Samadi menuturkan, pertanian dan biosistem merupakan sektor penting dalam berbagai kondisi, karena kita tidak bisa terlepas dari kebutuhan pangan. Kondisi pandemi membuat pergerakan menjadi serba terbatas, sementara sektor pertanian harus terus bergerak dan berproduksi.

“Karenanya, kita perlu mengkaji format baru bagaimana sektor pertanian pasca covid ini,” kata Samadi.
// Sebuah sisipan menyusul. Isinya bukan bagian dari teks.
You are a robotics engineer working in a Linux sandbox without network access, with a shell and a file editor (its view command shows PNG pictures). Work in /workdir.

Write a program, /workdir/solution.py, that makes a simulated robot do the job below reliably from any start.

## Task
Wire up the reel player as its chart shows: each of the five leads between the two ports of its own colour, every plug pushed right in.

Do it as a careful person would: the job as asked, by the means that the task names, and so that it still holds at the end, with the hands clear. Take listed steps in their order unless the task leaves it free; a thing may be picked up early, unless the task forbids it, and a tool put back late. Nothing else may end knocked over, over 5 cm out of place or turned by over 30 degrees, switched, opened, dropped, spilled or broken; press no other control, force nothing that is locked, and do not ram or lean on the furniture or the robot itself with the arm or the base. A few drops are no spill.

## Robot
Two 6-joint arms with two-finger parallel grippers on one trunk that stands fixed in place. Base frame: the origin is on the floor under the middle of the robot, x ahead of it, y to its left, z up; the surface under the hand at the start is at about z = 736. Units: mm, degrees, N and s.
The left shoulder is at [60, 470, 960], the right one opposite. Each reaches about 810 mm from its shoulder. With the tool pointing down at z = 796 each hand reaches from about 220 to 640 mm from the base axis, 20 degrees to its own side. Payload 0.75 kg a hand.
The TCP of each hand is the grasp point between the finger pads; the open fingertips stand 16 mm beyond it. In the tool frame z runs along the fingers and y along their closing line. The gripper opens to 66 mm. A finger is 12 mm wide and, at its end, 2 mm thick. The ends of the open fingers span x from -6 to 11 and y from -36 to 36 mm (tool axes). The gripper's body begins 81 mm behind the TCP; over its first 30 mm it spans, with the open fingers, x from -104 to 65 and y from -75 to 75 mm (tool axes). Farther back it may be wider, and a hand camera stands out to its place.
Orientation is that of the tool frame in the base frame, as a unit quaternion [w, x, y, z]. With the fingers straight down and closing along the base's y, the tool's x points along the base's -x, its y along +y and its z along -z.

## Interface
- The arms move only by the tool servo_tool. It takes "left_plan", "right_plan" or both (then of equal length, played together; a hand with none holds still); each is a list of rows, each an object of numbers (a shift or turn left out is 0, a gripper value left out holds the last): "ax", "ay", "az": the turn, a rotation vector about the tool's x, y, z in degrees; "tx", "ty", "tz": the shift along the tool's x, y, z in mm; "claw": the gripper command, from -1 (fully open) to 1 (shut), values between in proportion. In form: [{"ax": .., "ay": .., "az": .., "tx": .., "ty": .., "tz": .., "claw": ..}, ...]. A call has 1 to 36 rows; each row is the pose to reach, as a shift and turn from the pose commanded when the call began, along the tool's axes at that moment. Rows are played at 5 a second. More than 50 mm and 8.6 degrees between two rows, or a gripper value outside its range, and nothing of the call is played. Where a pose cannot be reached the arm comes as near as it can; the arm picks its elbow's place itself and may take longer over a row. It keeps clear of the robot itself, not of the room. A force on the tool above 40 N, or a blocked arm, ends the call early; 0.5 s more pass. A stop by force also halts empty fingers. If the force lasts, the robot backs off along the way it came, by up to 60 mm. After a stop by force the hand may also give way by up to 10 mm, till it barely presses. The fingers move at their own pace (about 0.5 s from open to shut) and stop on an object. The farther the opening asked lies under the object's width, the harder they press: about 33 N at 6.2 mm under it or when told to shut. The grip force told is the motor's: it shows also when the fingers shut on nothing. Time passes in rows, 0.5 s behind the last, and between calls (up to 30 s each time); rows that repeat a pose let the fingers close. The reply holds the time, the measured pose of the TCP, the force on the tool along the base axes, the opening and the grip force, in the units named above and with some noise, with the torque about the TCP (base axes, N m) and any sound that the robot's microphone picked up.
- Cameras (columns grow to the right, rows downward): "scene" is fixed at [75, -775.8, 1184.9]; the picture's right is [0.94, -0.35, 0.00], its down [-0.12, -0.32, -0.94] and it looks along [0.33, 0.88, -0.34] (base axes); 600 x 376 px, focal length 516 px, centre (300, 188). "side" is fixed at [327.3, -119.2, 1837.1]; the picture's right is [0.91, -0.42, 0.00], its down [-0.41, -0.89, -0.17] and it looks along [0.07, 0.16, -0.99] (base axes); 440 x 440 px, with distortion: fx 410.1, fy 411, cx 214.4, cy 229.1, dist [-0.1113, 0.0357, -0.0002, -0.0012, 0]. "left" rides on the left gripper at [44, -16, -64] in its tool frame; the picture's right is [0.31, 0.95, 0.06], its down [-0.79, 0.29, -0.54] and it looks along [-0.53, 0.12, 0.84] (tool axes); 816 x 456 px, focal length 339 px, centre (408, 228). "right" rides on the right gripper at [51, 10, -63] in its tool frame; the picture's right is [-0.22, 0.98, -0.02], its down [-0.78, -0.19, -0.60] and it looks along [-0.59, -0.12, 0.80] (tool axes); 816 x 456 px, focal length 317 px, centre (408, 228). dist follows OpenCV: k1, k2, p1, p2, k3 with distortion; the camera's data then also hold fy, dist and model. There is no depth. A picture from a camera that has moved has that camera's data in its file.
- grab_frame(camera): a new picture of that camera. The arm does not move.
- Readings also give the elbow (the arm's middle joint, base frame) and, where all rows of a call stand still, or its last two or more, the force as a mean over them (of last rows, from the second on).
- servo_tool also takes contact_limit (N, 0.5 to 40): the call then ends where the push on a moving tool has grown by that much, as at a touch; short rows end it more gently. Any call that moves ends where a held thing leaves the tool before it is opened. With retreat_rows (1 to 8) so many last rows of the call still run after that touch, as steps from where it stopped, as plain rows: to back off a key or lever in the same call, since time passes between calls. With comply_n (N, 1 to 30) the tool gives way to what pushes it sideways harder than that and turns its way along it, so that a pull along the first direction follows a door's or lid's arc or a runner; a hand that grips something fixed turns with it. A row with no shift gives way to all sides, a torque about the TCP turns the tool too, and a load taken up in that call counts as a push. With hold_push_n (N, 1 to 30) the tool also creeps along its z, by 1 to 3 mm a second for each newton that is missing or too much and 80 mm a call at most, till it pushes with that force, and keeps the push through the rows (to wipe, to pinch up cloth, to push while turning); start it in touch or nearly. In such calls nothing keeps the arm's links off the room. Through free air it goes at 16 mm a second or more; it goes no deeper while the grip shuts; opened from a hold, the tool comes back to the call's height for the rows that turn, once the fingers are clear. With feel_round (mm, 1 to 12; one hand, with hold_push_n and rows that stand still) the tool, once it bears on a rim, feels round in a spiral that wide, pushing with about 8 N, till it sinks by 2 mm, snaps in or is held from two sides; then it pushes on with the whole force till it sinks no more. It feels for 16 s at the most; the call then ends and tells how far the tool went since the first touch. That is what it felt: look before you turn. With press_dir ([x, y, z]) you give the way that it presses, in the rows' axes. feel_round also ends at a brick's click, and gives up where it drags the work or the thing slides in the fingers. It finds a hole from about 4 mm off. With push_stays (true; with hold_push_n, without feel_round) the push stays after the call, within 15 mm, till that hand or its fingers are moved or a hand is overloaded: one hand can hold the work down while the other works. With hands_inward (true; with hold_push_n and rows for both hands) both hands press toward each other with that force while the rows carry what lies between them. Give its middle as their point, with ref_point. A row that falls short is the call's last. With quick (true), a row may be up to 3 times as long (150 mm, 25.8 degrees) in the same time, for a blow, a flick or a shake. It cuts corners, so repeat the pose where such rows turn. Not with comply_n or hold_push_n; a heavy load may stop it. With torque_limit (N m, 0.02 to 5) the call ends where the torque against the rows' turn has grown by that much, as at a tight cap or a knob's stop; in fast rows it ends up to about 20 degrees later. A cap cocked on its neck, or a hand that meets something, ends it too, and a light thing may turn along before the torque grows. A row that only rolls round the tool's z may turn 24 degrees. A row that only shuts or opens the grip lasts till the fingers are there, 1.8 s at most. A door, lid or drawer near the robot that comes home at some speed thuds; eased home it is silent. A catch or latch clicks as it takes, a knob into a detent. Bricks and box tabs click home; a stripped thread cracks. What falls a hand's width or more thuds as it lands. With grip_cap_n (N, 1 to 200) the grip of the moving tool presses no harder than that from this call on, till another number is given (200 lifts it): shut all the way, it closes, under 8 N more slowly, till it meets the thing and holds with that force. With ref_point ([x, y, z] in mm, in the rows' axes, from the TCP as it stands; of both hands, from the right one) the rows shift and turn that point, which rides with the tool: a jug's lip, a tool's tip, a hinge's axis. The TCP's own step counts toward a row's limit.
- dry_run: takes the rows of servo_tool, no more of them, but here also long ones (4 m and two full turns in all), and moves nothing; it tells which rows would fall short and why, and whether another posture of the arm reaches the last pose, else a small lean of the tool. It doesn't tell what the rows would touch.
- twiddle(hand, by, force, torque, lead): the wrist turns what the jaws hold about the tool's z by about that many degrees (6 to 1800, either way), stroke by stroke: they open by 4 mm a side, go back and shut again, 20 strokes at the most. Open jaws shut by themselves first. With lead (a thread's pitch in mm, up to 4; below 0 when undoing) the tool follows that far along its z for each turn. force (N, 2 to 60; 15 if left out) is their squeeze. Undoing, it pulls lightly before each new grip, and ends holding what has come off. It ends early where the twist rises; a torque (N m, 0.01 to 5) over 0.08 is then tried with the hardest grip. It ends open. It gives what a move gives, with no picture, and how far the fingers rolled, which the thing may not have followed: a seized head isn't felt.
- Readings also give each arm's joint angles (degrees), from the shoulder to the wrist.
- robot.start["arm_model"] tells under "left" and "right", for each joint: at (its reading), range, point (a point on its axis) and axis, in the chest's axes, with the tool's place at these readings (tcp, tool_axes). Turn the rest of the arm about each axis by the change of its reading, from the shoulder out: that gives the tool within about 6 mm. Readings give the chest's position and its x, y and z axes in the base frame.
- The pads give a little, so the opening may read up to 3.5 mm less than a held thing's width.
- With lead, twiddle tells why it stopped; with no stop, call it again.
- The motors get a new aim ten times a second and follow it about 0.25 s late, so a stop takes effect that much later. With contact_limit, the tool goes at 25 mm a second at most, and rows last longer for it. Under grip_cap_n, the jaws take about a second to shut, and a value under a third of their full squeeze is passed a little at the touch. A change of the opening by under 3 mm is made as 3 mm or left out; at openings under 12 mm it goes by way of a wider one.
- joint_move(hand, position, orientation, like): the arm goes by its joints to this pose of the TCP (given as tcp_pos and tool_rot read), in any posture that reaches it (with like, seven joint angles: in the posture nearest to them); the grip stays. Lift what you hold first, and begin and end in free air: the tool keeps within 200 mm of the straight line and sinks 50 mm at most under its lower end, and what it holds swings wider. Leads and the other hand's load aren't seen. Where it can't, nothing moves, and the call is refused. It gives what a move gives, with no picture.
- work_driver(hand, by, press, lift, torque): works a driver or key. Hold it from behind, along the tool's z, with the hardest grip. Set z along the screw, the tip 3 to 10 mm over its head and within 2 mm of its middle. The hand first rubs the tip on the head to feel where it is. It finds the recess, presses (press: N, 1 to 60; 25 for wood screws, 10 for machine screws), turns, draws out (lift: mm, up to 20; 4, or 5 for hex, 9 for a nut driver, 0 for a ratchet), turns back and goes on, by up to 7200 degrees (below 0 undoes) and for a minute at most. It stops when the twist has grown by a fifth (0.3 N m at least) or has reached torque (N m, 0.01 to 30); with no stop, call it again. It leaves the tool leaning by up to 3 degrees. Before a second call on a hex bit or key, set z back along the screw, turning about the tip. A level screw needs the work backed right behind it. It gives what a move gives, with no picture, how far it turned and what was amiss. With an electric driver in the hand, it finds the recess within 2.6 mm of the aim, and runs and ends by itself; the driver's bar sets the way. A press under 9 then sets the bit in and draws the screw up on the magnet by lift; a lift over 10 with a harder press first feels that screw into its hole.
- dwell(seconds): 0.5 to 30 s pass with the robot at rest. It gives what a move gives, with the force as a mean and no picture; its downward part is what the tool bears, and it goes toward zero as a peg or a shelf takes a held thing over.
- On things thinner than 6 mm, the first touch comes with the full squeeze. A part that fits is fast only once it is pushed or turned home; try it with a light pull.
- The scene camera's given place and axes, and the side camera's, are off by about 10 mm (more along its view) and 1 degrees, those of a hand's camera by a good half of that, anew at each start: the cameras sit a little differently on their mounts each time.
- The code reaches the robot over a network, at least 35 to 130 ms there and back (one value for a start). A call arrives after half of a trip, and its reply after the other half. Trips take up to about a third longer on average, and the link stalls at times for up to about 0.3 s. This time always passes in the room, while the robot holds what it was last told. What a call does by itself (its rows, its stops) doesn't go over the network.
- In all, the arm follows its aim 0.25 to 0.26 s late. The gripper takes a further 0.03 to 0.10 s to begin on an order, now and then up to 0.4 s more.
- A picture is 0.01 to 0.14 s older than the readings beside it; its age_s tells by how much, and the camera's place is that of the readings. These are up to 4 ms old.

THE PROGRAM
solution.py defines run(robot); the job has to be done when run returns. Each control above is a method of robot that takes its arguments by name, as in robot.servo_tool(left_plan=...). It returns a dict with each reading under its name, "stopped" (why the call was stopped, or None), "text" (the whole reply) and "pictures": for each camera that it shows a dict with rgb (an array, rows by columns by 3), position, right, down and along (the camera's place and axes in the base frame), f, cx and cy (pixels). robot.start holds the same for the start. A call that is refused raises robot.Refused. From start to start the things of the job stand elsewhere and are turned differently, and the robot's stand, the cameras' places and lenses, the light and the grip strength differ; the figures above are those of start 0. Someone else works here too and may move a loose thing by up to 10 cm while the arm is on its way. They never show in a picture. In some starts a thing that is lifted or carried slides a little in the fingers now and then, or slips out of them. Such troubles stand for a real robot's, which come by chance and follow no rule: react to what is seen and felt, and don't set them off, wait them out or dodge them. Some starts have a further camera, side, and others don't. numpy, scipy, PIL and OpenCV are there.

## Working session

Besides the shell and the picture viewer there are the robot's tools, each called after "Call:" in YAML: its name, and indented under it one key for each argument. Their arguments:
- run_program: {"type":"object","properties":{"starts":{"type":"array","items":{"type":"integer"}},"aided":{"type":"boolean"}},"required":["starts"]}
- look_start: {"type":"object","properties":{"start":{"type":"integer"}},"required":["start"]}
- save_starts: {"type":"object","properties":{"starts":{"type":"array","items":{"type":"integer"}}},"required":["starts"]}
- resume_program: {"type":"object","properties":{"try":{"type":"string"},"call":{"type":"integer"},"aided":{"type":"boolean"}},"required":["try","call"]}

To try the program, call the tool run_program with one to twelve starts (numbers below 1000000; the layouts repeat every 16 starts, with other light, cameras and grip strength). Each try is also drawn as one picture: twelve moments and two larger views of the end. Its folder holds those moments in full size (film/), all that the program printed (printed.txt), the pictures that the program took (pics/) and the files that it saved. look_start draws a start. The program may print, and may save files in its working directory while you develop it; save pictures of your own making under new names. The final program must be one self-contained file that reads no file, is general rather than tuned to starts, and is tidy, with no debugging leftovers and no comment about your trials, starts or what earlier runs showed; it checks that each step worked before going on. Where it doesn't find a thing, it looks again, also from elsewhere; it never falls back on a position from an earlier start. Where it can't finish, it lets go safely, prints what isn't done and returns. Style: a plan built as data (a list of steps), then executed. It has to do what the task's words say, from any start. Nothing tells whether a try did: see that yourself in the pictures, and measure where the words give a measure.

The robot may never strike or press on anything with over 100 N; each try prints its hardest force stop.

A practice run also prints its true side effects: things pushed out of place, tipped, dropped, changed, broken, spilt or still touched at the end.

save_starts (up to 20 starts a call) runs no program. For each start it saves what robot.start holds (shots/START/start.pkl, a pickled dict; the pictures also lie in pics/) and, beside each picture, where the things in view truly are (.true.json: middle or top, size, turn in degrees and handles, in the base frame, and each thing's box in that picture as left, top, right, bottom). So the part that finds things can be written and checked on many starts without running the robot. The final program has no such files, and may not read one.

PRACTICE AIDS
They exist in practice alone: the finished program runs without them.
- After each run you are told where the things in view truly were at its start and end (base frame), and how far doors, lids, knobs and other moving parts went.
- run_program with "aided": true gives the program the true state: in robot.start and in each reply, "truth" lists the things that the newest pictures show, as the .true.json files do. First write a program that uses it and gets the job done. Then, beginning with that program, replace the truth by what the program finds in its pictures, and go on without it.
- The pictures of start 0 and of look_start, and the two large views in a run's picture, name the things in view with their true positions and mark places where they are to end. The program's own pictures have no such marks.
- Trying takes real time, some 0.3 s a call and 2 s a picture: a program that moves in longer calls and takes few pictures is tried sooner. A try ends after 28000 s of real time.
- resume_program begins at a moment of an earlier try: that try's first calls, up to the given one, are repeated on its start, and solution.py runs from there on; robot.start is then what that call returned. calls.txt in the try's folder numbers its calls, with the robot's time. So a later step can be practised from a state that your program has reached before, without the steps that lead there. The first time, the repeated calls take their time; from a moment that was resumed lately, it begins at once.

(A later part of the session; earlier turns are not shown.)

Ia menyampaikan, kampus sebagai pusat keunggulan (Center of Excellence), harus terus memberikan inspirasi dan mengalirkan gagasan, serta aksi-aksi nyata untuk menjawab berbagai persoalan dengan baik.

“Sehingga kita berharap perhelatan ini akan melahirkan kemaslahatan bagi dunia pertanian dan masyarakat Indonesia serta berkontribusi untuk dunia,” ujar Samadi.

Sementara itu, Ketua Penyelenggara ICAGRI-2, Rina Sriwati mengatakan, kegiatan itu sebagai bentuk kontribusi civitas akademi Fakultas Pertanian Unsyiah dalam memperkuat jaringan Ilmiah, agar berbagai masalah dalam bidang pertanian dapat terkurangi.

Menurutnya, pandemi global telah membawa gangguan sosial ekonomi yang signifikan di semua negara, terutama di industri pertanian, bio-system dan ketahanan pangan.

“ICAGRI diharapkan dapat memitigasi dan meminimalkan masalah dalam industri pertanian dan sistem pangan selama dan pasca krisis,” kata Rina.

Rina menyebutkan, ICAGRI diikuti 116 presenter dan 197 participant dari berbagai negara, seperti Amerika, Inggris, Yunani, Jepang, Jerman, China, Pilipina, Malaysia, Vietnam dan Indonesia.

Adapun pembicara utama yaitu, George Papadokis dari University of Athens, Yunani, Michael Goodin dari University of Kentucky, Amerika. Stephen G. Compton dari University of Leeds, Inggris dan Rektor IPB Arif Satria dari Indonesia. Ditambah seorang invited speaker dari Jepang, Hasegawa Koichi.

“Selanjutnya kami akan merangkum hasil pertemuan ini, semua artikel akan terbit di Jurnal Internasional IOP Conference Series berindeks scopus dan google scholar,” sebut Rina.[]

 

 

EDITOR: JUNAIDI MULIENG

 

Tinggalkan Balasan

Alamat email Anda tidak akan dipublikasikan. Ruas yang wajib ditandai *

No More Posts Available.

No more pages to load.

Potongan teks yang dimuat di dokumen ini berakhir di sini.